Oui, j’ai honte de ce que nous sommes devenus.

Des gens assis sur notre quant-à-soi, sans aucune vision du futur. Notre avenir est à quinze jours et nos préoccupations consistent à savoir si on pourra se réunir pour fêter Noël…

Que sera la France de demain, quelle sera sa place et son rayonnement dans le monde ? Nos enfants auront-il de quoi travailler, se nourrir, avoir une famille ? Auront-ils seulement de l’espoir ? Nous n’en avons cure. Il y a 0,05% de malchances de décéder de la Covid dans un hôpital saturé, alors, vous pensez, on pare au plus pressé !

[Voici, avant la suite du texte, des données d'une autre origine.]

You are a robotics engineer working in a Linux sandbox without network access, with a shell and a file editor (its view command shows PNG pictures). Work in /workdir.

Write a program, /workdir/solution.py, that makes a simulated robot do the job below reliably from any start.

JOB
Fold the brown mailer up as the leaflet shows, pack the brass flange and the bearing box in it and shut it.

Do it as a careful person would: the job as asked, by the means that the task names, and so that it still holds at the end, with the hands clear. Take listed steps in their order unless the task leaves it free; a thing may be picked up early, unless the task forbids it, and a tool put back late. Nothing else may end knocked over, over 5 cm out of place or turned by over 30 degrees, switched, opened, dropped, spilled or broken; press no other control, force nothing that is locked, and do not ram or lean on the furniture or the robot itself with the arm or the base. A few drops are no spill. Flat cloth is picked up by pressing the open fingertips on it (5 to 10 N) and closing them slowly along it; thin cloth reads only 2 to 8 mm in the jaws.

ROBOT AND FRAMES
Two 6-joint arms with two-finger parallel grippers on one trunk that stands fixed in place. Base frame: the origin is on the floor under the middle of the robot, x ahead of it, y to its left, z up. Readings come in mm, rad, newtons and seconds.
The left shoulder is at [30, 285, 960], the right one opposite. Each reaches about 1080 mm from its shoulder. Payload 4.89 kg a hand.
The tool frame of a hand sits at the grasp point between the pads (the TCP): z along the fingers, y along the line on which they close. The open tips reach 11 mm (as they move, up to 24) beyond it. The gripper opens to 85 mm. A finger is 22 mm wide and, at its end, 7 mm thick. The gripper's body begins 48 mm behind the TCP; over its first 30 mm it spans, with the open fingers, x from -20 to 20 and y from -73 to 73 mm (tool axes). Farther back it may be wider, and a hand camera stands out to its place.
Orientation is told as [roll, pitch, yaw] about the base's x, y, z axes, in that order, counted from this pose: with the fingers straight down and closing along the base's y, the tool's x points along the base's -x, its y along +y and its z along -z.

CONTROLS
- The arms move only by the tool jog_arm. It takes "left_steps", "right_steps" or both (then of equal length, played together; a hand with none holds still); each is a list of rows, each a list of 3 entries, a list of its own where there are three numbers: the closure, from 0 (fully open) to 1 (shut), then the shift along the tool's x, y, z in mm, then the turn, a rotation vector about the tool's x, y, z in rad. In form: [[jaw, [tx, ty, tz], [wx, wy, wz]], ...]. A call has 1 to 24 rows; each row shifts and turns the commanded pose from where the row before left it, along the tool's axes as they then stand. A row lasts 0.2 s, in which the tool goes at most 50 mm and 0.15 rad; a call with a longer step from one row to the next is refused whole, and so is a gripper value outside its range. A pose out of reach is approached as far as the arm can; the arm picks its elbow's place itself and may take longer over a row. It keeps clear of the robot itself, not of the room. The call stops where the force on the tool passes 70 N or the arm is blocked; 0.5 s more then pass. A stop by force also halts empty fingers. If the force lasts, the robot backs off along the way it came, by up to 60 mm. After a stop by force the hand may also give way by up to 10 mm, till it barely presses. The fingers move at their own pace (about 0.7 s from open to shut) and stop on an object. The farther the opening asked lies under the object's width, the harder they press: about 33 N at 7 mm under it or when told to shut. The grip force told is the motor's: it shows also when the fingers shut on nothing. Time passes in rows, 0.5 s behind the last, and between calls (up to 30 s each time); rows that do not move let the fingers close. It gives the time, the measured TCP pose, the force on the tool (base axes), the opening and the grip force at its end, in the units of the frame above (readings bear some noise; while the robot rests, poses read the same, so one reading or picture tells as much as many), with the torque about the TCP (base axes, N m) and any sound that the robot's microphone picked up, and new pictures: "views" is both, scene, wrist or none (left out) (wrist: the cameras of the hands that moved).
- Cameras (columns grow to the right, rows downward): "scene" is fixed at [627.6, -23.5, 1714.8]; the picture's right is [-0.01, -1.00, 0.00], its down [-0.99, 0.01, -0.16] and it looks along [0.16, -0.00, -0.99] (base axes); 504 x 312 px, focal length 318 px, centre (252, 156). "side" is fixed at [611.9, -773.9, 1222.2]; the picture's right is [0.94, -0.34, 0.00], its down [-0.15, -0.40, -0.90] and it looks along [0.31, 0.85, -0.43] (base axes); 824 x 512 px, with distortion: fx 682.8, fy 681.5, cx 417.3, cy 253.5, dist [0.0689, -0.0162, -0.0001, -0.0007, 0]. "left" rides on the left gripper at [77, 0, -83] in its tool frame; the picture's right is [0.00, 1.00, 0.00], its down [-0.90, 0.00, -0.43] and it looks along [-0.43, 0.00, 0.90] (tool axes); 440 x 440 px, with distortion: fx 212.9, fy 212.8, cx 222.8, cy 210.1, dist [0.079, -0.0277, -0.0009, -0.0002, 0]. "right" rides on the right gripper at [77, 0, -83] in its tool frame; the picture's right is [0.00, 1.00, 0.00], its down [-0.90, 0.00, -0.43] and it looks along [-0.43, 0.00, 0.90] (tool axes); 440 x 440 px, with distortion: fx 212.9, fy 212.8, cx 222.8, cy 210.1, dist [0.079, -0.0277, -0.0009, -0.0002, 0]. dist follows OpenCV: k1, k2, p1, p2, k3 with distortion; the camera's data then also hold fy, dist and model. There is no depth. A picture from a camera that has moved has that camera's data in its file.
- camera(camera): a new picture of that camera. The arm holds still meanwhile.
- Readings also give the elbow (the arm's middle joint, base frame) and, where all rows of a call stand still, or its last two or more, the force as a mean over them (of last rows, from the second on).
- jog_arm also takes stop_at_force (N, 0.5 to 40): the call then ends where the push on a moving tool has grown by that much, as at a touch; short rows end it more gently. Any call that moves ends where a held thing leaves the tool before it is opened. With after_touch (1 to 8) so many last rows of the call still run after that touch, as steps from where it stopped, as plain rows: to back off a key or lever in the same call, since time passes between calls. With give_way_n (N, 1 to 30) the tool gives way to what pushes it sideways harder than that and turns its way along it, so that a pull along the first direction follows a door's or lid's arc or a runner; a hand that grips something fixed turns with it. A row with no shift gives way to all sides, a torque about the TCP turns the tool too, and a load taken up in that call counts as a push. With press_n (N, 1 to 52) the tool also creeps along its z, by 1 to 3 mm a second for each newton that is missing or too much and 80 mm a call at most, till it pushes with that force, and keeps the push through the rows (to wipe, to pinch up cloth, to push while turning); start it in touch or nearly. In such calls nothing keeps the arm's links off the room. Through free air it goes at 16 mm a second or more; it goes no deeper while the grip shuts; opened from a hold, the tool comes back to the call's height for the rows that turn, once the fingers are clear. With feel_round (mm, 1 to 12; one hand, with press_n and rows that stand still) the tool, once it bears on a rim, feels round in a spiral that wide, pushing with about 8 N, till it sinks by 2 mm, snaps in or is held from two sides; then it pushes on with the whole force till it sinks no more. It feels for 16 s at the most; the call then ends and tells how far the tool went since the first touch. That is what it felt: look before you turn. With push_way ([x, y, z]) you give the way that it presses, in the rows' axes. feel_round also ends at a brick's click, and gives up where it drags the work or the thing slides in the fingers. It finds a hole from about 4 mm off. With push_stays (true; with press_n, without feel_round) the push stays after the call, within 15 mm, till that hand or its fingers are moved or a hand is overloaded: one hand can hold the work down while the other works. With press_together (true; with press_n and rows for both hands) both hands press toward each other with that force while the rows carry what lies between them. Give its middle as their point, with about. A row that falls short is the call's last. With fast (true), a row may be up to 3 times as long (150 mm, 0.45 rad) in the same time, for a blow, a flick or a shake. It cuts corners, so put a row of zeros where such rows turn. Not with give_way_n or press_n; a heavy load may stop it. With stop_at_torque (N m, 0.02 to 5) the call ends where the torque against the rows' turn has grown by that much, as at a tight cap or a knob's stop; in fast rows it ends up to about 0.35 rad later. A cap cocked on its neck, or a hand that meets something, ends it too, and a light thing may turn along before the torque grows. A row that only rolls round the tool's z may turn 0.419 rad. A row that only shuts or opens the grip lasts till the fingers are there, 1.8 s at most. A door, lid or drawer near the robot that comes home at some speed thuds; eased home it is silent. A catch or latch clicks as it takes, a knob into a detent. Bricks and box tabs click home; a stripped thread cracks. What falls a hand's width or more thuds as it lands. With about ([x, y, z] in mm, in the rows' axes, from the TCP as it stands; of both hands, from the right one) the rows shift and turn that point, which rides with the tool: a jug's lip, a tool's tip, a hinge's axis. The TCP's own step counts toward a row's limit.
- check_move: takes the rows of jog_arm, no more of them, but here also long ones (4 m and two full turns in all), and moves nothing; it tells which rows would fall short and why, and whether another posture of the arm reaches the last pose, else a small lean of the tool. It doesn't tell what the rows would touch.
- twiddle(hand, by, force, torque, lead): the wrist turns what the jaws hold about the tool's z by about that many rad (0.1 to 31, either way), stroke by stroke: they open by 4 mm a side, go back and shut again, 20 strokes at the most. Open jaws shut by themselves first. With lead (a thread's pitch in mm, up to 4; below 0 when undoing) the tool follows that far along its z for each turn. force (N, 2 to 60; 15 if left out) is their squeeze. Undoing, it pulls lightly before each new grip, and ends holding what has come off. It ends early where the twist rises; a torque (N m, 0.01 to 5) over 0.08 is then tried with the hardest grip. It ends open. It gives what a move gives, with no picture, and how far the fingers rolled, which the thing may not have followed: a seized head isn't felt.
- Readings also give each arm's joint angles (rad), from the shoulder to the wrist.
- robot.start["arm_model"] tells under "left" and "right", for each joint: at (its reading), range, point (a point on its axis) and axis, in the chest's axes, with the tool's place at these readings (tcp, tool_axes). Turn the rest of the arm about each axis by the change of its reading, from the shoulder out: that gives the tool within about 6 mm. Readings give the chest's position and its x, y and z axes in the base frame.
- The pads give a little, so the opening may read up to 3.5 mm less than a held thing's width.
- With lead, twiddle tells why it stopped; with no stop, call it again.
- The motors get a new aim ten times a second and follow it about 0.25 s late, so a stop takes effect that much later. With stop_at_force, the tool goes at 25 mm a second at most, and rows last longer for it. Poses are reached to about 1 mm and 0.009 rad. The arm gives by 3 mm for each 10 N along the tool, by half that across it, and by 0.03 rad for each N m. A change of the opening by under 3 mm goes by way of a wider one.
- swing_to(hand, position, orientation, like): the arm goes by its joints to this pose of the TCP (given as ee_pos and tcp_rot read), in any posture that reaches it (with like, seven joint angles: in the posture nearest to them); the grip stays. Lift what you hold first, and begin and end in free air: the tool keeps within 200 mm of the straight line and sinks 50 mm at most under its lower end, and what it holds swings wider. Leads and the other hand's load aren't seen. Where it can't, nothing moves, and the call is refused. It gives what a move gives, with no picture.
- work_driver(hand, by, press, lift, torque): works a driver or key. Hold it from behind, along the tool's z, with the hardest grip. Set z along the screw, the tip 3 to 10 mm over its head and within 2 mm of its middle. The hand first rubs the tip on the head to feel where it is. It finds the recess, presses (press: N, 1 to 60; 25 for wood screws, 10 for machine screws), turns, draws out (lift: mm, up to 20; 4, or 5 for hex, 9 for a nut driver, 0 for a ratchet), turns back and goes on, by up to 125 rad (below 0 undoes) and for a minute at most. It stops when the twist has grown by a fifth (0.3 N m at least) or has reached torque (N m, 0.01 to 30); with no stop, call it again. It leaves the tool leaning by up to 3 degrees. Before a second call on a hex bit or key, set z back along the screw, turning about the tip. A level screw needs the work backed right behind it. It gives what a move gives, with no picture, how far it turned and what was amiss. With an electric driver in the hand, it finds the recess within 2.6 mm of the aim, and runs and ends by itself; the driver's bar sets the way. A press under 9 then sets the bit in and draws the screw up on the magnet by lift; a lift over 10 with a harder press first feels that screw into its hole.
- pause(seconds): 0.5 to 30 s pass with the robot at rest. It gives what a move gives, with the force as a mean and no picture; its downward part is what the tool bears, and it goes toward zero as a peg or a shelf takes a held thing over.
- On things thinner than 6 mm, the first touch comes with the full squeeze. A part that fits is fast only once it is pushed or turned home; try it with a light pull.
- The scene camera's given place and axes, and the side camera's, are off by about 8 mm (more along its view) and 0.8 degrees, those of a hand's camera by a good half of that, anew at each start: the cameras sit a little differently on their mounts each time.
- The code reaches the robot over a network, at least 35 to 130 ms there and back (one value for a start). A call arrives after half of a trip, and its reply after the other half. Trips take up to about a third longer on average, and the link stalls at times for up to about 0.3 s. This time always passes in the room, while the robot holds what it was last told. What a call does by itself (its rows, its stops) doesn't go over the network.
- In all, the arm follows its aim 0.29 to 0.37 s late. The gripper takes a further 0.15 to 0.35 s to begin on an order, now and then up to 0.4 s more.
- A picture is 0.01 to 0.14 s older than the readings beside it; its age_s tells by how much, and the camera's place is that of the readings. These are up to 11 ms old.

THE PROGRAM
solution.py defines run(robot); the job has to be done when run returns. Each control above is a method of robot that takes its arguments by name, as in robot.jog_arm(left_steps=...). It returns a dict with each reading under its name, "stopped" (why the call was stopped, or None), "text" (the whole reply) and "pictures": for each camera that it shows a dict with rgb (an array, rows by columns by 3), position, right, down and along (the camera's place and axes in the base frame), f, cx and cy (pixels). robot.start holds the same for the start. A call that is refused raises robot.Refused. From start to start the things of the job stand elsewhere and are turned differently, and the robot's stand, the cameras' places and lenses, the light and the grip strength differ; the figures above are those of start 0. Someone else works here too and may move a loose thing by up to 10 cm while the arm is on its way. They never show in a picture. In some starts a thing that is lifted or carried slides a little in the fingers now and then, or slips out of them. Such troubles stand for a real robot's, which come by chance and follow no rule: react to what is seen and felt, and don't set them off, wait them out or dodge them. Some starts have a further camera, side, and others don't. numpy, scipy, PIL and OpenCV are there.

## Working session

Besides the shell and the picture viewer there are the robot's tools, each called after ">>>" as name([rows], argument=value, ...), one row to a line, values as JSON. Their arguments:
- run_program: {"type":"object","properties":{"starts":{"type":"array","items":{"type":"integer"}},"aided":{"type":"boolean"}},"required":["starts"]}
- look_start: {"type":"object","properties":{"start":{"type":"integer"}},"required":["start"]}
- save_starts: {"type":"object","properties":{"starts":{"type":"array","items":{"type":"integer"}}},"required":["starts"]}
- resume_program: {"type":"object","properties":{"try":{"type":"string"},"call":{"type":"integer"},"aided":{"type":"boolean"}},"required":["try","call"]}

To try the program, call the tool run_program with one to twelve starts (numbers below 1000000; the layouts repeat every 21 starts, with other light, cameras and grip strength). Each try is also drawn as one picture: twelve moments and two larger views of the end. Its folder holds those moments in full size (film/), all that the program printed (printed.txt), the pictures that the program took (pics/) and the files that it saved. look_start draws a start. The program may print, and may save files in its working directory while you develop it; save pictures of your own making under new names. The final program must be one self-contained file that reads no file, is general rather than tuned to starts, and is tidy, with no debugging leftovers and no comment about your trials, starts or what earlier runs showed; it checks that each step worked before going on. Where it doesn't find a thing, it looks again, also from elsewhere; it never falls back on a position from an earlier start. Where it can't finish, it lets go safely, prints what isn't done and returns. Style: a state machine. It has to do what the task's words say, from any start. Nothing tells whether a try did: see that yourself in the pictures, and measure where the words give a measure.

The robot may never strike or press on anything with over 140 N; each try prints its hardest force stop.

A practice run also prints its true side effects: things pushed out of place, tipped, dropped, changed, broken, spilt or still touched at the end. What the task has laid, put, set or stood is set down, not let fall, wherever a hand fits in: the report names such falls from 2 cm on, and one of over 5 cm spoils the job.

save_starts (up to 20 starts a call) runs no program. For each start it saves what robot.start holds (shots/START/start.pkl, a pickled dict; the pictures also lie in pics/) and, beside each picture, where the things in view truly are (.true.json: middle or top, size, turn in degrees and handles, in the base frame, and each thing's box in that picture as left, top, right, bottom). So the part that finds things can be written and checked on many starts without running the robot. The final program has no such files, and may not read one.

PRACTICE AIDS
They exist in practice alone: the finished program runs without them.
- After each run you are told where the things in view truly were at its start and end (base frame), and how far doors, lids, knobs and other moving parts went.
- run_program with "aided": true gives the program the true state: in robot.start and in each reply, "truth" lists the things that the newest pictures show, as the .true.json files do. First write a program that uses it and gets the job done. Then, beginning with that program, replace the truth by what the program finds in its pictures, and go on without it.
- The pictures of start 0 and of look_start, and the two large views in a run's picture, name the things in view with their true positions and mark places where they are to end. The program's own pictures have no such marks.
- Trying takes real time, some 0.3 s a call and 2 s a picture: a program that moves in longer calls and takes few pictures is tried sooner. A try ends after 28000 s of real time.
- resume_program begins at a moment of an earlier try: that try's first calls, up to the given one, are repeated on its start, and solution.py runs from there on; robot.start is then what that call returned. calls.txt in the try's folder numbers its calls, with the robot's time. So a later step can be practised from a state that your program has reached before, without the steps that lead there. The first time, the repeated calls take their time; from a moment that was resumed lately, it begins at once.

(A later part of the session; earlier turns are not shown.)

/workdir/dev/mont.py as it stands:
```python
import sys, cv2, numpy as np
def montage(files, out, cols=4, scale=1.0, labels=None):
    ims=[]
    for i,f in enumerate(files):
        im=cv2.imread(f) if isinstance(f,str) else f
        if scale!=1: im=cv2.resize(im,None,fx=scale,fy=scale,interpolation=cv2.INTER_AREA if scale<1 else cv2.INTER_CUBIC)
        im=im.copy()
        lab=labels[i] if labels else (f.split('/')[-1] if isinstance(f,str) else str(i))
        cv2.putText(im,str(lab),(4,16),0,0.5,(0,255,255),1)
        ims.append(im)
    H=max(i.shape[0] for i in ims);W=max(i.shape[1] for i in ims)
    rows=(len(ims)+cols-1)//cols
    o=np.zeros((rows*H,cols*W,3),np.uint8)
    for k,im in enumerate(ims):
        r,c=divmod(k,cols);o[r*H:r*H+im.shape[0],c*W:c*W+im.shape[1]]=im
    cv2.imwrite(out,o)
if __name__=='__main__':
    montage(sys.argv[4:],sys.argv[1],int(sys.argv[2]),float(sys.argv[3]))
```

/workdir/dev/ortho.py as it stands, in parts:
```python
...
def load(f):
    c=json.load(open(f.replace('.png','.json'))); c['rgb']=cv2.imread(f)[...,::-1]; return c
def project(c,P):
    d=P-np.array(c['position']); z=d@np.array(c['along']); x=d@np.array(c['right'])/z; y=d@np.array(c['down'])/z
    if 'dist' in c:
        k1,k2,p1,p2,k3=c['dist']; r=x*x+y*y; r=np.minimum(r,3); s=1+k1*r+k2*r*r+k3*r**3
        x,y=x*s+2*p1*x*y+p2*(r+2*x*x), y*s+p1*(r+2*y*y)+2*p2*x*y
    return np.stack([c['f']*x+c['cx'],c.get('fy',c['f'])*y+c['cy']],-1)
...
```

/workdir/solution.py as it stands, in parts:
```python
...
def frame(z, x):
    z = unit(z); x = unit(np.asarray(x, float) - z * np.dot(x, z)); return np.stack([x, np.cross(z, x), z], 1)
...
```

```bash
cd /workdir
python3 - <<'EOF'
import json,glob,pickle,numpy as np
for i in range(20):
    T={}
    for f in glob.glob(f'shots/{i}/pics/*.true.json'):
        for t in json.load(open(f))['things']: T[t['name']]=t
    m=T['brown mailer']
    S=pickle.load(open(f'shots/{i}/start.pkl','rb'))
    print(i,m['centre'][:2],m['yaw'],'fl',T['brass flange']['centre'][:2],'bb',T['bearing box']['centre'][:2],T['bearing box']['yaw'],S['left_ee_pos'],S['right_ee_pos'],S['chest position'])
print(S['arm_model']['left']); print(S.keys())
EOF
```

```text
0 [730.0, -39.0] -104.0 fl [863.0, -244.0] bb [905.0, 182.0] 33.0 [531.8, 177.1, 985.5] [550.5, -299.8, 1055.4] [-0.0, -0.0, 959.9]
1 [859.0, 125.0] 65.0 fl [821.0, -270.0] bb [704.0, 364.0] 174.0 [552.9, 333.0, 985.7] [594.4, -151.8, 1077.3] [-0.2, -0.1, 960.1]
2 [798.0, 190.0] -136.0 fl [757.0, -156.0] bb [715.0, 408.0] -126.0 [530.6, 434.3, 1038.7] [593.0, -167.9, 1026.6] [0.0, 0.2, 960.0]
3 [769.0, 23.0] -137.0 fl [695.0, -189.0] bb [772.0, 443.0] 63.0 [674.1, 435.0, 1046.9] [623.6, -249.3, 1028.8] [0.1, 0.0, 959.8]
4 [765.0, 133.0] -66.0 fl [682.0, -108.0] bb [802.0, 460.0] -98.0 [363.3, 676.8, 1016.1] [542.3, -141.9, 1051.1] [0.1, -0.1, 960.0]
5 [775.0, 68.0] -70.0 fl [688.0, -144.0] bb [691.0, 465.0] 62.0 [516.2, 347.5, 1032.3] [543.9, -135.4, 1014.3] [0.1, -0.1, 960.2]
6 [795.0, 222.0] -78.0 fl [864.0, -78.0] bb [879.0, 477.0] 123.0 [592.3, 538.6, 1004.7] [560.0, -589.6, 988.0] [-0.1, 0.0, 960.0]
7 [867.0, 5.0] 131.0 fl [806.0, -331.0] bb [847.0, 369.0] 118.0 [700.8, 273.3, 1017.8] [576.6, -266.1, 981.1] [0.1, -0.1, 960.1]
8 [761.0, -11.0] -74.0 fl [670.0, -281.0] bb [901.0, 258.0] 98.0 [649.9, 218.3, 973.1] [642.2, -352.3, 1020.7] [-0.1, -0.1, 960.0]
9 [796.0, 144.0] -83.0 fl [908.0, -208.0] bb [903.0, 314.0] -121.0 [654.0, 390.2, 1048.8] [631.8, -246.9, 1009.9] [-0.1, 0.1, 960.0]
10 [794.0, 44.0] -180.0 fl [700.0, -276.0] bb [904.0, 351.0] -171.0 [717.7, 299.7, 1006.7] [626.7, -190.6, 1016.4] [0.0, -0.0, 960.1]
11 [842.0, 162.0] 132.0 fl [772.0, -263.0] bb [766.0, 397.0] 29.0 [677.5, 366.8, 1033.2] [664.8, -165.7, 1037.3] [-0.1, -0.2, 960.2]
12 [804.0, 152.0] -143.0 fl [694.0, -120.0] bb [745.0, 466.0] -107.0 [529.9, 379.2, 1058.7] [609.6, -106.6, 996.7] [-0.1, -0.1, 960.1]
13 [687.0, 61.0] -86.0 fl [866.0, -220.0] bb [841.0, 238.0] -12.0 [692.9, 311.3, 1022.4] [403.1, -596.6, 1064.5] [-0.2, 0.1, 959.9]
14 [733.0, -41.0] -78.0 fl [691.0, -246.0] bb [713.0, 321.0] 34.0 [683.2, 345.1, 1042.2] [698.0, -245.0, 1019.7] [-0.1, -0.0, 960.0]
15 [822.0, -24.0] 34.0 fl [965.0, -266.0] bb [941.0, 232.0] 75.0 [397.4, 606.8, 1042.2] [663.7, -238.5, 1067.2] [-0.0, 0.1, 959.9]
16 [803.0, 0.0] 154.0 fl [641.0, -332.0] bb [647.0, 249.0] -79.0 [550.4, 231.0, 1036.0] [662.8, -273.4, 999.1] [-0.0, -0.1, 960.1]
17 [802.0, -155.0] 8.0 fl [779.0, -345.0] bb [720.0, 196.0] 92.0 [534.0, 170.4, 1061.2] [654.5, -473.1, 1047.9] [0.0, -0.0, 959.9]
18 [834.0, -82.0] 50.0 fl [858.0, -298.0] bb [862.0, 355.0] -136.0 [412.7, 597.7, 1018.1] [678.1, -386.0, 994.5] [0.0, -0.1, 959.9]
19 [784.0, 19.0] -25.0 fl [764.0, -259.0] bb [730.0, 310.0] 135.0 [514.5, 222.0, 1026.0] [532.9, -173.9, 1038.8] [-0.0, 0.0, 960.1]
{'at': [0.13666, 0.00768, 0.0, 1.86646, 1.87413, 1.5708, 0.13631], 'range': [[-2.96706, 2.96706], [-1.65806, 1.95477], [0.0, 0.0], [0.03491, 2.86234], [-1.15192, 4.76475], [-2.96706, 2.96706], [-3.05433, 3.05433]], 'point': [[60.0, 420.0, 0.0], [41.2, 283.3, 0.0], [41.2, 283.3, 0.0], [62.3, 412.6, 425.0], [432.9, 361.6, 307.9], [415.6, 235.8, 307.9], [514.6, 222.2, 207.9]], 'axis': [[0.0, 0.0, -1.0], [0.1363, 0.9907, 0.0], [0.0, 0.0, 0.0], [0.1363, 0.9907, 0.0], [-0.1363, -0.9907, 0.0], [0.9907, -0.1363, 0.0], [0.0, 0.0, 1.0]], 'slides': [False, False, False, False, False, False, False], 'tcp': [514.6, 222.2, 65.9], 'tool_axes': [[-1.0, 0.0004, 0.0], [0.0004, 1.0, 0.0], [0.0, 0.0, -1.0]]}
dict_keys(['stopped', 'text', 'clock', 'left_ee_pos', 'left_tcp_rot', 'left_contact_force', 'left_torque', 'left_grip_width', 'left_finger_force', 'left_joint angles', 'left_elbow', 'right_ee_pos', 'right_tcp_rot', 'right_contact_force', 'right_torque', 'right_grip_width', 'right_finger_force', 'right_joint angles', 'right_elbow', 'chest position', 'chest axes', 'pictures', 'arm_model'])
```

Nos dirigeants se sont mués en des affligeants. Ils entretiennent cette peur qui nous soumet, en prétendant que nous sommes les héros d’une guerre que grâce à eux, nous devrions gagner.

Il n’y aura pas de gagnant, car nous sommes en train de tout perdre. Notre liberté, notre dignité, notre économie, nos entreprises, notre système de santé que nous ne pourrons définitivement plus financer, nos perspectives de croissance et notre cohésion nationale. Nous serons surendettés à un point tel que toute idée de souveraineté aura disparu. Nous entrons dans une récession économique si importante que le chômage et donc la grande précarité, la dépression, les suicides et la délinquance ne pourront qu’exploser.

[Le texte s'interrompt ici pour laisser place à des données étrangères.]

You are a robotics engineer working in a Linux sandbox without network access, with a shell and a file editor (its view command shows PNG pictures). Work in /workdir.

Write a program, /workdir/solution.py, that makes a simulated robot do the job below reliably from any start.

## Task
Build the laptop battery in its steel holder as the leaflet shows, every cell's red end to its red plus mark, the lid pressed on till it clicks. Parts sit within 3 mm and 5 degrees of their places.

Mais qu’on se rassure : nous aurons eu le grand courage de nous confiner en attendant que tout cela advienne.

Ouvrons une bonne fois les yeux : un chef de guerre ne dit pas à ses troupes « restez chez vous » !

Non.

Un chef de guerre prend la parole, seul contre tous, contre la prudence, contre la lâcheté et l’esprit de Munich. Il part à Londres et rassemble ses troupes pour les mettre en ordre de bataille.

Un chef de guerre ose dire à un parlement soumis « We shall never surrender ! ».

[1] laisser-passer délivré les Allemands qui occupaient alors la France.